You would certainly think me remiss if I didn't include an early-day
picture of Worth early in this series.
This picture was taken close to the 1913-12 years. The picture
was taken from a point which would be about in the middle of the
present highway and looking west.
The wooden, two-story building on the left is one of the two buildings
Hurley Dye moved into Worth from the town of Friend.

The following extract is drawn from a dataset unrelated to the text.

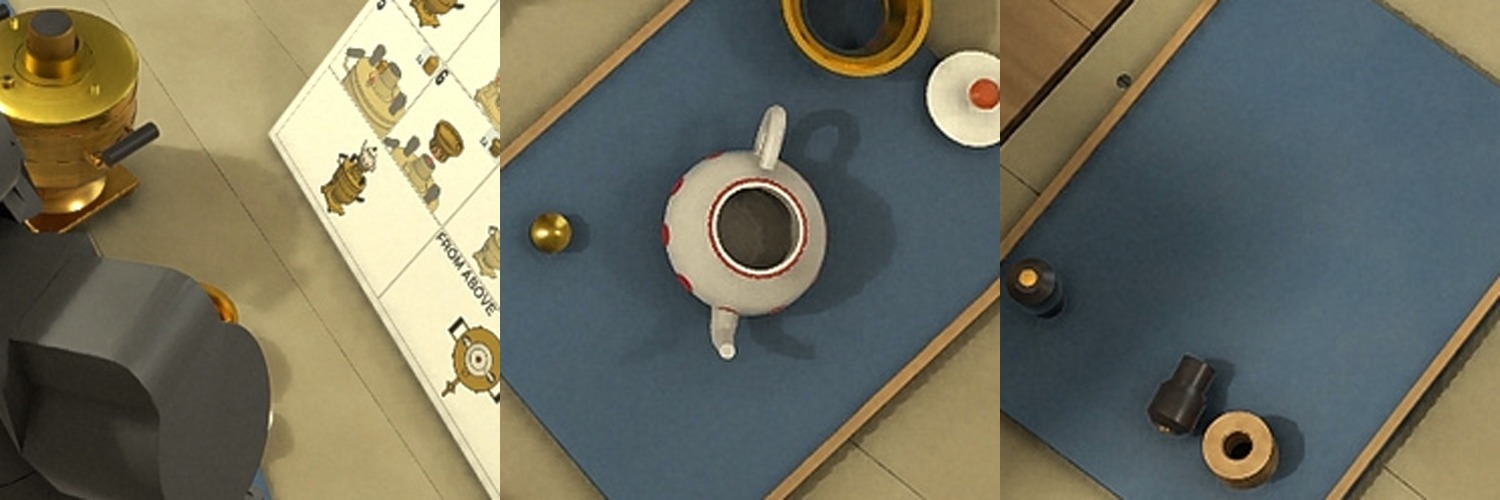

When the railroad from Grant City to Albany was being planned
in the late 1890's, a town was planned a mile south of the Worth-Gentry
County line. Somewhere between Albany and Grant City the railroad
needed a source of water. At the point south of the county line,
the track was to go within 150 feet of a strong, ever-flowing
spring.
Railroad planners wanted to establish a town here to serve as
a shipping point and as a place to replenish water in the small
steam engines before they started up the rather steep grade into
Grant City.
The man who owned the land upon which the spring was located thought
the railroad had no other alternative, and he asked a price that
the railroad thought was exorbitant. Instead, they went on north
another two miles and placed a dam across the river for a source
of water.
The towns of Worth and Gentry were both established by the railroad
in 1899.
Worth grew quickly and as a business community it had reached
its peak by the time this picture was taken. By 1915 there were
about 30 businesses in addition to a school and four churches.
I have seen, but I can't recall who has it, a picture of the small
water tower that the railroad built to service the trains. I would
like very much to have a copy make from the print.